From: istong (istong@stong.org)
Date: Sun Oct 14 2007 - 05:51:59 ART
Bottom line in my opinion - Cisco needs to add more equipment/locations so
there is not such a backlog on available lab dates. People should be able to
take the lab to gain experience with it if they want to. Not to mention the
hands on lab is hard enough without having to stress about finding an
available date.
Plus at $1400 per exam it would be great revenue for them.
Just my thoughts,
Ian
www.ccie4u.com
-----Original Message-----
From: nobody@groupstudy.com [mailto:nobody@groupstudy.com] On Behalf Of nrf
Sent: Sunday, October 14, 2007 2:32 AM
To: Guyler, Rik; 'Gary Duncanson'
Cc: Scott Morris; ccielab@groupstudy.com; Darby Weaver; Usankin, Andrew;
Rahmlow, Howard F.; sheherezada@gmail.com; Burkett, Michael; Brad Ellis;
cheffner@certified-labs.com; Brian Dennis; security@groupstudy.com;
comserv@groupstudy.com; Eric Dobyns
Subject: Re: CCIE Lab Price Increase
----- Original Message -----
From: "Guyler, Rik" <rguyler@shp-dayton.org>
To: "'Gary Duncanson'" <gary.duncanson@googlemail.com>; "nrf"
<noglikirf@hotmail.com>
Cc: "Scott Morris" <smorris@ipexpert.com>; <ccielab@groupstudy.com>; "Darby
Weaver" <darbyweaver@yahoo.com>; "Usankin, Andrew"
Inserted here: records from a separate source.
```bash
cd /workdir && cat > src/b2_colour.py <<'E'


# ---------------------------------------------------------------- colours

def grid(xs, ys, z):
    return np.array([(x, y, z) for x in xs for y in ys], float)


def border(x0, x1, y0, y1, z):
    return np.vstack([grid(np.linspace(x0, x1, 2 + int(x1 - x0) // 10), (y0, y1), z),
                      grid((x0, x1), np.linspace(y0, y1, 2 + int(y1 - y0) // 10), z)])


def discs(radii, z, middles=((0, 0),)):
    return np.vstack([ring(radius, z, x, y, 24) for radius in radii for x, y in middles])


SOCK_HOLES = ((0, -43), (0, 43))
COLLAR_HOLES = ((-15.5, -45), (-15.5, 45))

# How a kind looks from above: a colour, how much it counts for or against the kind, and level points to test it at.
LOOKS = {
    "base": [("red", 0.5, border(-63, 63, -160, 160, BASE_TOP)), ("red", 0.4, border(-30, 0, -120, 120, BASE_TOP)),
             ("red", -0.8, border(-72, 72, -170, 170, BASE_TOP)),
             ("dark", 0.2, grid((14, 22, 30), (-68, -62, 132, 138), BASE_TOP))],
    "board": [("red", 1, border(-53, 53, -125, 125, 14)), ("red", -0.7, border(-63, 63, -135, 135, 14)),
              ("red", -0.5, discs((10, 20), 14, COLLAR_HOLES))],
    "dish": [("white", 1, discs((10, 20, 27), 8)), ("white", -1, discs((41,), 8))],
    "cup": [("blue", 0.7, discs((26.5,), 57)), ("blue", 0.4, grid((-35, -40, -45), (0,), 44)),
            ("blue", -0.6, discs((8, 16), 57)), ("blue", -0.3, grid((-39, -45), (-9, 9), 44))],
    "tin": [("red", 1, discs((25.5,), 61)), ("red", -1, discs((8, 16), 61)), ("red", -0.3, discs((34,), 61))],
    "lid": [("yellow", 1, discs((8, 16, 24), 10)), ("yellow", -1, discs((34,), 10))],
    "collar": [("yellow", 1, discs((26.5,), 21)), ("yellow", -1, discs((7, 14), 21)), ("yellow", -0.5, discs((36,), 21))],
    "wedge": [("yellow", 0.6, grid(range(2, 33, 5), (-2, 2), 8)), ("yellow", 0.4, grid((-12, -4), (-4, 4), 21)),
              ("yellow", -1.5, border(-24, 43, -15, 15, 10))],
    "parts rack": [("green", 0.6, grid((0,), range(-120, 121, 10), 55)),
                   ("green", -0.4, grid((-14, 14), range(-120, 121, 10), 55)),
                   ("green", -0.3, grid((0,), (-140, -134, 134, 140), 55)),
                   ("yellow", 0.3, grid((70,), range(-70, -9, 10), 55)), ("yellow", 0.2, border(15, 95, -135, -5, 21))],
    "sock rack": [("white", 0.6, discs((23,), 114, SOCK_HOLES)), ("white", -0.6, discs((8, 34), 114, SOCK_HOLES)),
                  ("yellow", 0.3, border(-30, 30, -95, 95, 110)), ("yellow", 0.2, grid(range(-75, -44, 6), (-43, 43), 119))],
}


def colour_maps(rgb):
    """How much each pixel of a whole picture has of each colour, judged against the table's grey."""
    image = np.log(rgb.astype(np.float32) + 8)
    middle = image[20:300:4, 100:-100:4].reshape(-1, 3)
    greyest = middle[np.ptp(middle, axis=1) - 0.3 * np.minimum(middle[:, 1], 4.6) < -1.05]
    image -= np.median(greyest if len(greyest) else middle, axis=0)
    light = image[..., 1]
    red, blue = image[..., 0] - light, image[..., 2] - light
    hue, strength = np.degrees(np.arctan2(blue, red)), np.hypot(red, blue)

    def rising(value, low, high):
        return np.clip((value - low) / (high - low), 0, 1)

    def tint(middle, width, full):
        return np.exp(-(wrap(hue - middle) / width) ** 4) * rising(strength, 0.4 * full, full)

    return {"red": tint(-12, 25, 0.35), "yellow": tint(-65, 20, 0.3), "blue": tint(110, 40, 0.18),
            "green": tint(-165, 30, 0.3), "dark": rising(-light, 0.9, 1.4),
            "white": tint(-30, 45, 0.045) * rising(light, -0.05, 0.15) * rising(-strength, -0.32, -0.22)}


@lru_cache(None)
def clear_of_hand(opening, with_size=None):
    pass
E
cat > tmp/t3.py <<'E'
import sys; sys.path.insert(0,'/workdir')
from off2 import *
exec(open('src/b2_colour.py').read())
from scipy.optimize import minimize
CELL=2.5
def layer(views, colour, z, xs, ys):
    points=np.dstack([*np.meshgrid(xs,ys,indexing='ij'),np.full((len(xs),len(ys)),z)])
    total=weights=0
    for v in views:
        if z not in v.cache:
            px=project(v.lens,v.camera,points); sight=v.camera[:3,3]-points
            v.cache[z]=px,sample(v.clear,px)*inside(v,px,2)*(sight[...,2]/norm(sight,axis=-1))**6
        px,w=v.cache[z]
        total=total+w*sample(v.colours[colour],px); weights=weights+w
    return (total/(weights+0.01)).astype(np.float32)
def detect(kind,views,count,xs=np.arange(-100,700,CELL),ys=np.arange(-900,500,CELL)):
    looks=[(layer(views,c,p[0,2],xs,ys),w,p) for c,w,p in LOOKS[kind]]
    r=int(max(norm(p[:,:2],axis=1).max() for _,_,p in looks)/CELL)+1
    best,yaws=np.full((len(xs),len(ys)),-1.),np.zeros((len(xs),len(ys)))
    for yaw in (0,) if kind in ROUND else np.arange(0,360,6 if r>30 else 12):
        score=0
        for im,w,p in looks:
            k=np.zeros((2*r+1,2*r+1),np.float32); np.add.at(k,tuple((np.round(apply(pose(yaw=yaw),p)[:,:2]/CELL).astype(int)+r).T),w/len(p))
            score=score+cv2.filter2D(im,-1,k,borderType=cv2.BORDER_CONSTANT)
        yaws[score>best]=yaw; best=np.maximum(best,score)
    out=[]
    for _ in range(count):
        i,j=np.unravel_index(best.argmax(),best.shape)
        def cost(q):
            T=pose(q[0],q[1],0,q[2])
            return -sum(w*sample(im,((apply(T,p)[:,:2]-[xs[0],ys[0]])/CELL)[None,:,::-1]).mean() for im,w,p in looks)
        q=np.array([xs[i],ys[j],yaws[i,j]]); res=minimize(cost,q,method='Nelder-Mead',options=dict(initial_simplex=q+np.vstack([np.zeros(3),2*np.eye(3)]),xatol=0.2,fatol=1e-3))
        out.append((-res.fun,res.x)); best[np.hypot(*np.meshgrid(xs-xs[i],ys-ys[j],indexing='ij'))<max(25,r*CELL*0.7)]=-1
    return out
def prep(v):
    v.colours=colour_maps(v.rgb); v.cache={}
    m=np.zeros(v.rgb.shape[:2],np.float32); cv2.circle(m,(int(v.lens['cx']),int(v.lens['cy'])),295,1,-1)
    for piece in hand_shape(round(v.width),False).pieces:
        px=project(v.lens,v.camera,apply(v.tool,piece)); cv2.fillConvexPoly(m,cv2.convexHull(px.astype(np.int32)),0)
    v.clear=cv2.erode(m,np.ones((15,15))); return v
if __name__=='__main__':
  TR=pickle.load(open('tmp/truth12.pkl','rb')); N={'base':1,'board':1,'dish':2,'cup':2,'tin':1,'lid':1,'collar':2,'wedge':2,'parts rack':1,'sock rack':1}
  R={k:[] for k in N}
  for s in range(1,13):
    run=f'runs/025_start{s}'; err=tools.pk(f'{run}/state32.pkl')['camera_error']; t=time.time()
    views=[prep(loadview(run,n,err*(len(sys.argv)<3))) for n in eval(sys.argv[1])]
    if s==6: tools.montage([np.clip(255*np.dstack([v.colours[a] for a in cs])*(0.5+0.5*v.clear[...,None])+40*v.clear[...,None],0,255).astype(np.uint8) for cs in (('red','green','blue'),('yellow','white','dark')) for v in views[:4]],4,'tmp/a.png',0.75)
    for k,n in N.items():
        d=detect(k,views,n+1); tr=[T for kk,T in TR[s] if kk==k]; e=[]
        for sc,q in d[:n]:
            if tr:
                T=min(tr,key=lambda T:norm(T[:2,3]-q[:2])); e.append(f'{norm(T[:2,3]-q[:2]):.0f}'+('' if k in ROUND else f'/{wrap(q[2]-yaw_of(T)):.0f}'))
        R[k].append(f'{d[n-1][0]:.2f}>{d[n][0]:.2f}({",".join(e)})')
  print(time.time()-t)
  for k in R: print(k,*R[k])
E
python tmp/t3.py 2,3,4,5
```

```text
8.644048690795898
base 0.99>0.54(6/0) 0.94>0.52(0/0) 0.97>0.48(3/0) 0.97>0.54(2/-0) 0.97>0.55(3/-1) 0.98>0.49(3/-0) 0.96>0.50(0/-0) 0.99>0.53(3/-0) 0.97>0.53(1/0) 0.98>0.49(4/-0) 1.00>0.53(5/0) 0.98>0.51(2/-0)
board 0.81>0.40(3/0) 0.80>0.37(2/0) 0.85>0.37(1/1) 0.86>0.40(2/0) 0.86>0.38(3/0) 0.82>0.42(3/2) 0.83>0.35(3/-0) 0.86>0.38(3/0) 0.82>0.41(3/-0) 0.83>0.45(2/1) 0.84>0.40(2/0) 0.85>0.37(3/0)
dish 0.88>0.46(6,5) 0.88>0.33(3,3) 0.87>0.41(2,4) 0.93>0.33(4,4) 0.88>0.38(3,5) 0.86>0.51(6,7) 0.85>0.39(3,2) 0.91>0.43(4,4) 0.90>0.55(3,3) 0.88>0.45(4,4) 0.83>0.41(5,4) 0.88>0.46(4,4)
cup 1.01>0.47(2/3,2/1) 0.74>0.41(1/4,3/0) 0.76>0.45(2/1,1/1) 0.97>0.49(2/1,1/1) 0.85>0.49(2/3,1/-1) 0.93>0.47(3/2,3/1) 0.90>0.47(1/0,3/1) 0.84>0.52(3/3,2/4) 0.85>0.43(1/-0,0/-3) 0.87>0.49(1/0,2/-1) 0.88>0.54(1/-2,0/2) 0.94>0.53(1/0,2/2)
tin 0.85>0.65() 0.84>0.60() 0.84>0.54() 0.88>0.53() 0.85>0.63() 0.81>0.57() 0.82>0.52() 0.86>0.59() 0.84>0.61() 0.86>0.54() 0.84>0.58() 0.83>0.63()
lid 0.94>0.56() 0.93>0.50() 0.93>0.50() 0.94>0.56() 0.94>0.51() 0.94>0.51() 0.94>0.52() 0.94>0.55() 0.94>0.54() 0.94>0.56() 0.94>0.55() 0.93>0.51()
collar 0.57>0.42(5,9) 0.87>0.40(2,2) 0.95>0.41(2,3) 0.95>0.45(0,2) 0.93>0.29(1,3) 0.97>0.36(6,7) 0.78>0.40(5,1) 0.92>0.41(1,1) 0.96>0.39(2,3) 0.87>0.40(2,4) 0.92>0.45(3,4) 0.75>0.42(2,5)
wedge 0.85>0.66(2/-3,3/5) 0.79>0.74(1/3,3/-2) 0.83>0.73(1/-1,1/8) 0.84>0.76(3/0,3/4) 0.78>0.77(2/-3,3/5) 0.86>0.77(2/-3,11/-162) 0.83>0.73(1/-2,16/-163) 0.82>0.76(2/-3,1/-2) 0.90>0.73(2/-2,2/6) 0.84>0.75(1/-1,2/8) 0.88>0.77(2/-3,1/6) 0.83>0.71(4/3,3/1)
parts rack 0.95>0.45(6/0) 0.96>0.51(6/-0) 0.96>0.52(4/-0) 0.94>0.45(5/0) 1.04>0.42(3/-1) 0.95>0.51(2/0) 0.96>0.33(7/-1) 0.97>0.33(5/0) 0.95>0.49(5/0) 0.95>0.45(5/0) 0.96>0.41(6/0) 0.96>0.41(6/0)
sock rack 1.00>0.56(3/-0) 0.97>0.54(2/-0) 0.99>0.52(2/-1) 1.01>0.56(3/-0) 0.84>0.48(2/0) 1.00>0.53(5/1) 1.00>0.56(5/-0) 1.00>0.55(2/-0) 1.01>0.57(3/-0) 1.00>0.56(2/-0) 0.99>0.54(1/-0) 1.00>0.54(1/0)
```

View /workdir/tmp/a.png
<Andrew.Usankin@twtelecom.com>; "Rahmlow, Howard F."
<Howard.F.Rahmlow@unisys.com>; <sheherezada@gmail.com>; "Burkett, Michael"
<Michael.Burkett@c-a-m.com>; "Brad Ellis" <brad@ccbootcamp.com>;
<cheffner@certified-labs.com>; "Brian Dennis"
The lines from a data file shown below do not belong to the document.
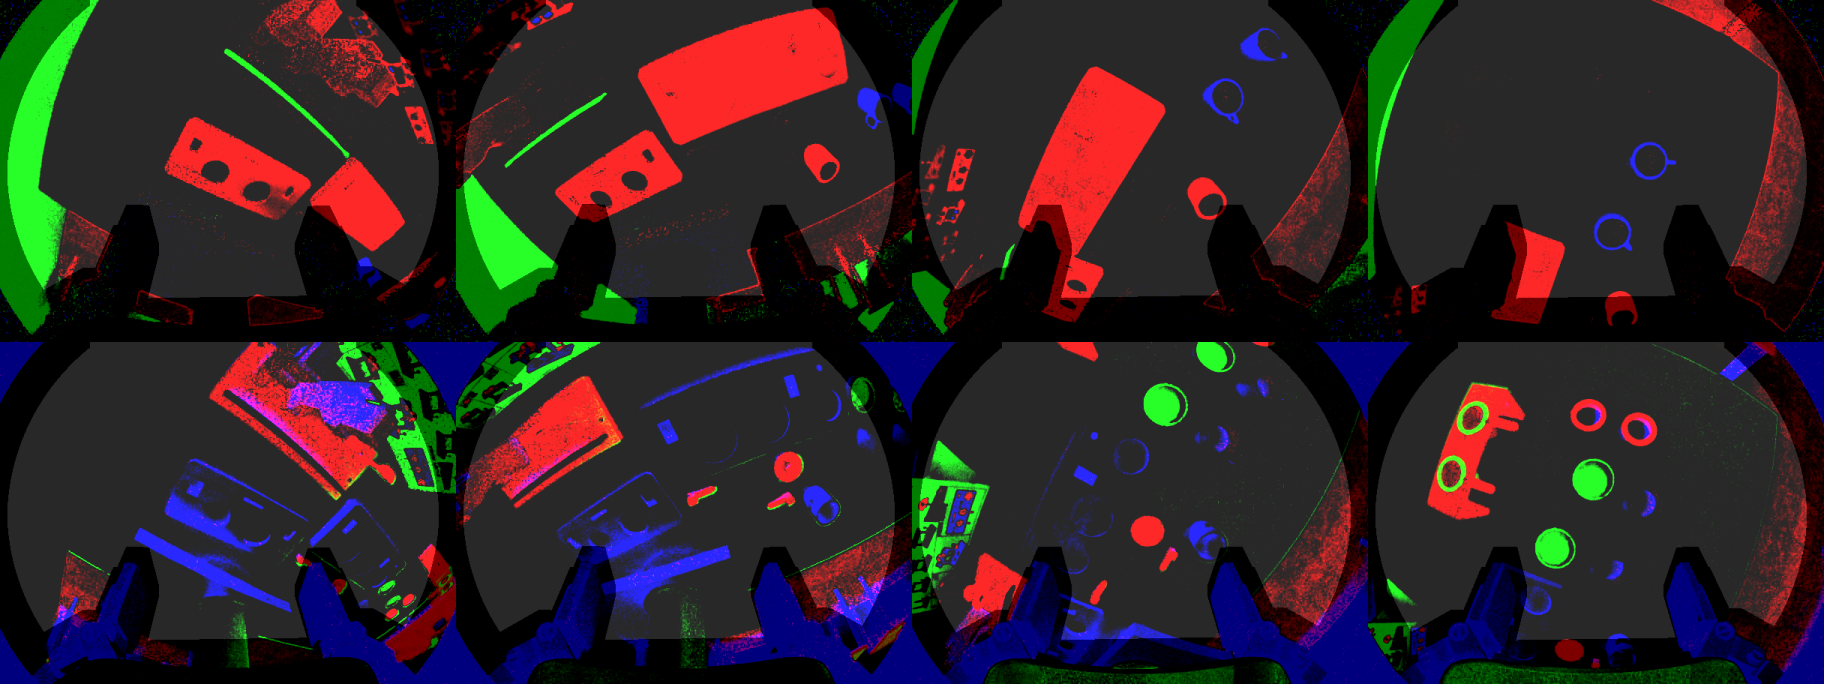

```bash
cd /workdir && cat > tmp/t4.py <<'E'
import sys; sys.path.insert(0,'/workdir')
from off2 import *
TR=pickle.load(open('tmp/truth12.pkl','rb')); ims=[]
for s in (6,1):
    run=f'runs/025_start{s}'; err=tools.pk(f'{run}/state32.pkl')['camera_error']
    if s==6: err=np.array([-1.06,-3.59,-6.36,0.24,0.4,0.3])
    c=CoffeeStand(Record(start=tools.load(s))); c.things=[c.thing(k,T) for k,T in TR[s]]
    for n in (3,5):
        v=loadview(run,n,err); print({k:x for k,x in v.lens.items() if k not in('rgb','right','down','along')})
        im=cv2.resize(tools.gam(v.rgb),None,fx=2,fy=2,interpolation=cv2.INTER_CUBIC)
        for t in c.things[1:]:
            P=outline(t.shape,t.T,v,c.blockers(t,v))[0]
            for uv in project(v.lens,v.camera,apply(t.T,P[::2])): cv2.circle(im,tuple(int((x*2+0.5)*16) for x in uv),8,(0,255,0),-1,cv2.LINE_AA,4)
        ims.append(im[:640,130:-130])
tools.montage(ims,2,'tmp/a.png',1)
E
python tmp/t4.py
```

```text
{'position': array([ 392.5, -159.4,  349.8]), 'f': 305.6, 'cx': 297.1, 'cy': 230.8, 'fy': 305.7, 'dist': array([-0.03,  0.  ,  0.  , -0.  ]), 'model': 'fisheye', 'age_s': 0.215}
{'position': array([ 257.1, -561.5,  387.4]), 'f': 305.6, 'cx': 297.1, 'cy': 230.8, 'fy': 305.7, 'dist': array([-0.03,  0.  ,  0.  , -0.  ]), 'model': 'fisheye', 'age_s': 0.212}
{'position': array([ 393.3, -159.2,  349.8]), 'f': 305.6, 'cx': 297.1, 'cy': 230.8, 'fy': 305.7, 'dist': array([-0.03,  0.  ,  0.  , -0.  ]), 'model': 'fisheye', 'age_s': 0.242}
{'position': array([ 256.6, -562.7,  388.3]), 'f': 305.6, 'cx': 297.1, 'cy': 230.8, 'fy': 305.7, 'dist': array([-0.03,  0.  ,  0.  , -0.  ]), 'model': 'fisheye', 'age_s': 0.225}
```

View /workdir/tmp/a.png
<bdennis@internetworkexpert.com>; <security@groupstudy.com>;
<comserv@groupstudy.com>; "Eric Dobyns" <eric_dobyns@yahoo.com>
Sent: Friday, October 12, 2007 12:26 PM
Subject: RE: CCIE Lab Price Increase
> Great story Gary and describes very closely what I went through during my
> first two attempts. In fact, I told my employer (who paid for both labs)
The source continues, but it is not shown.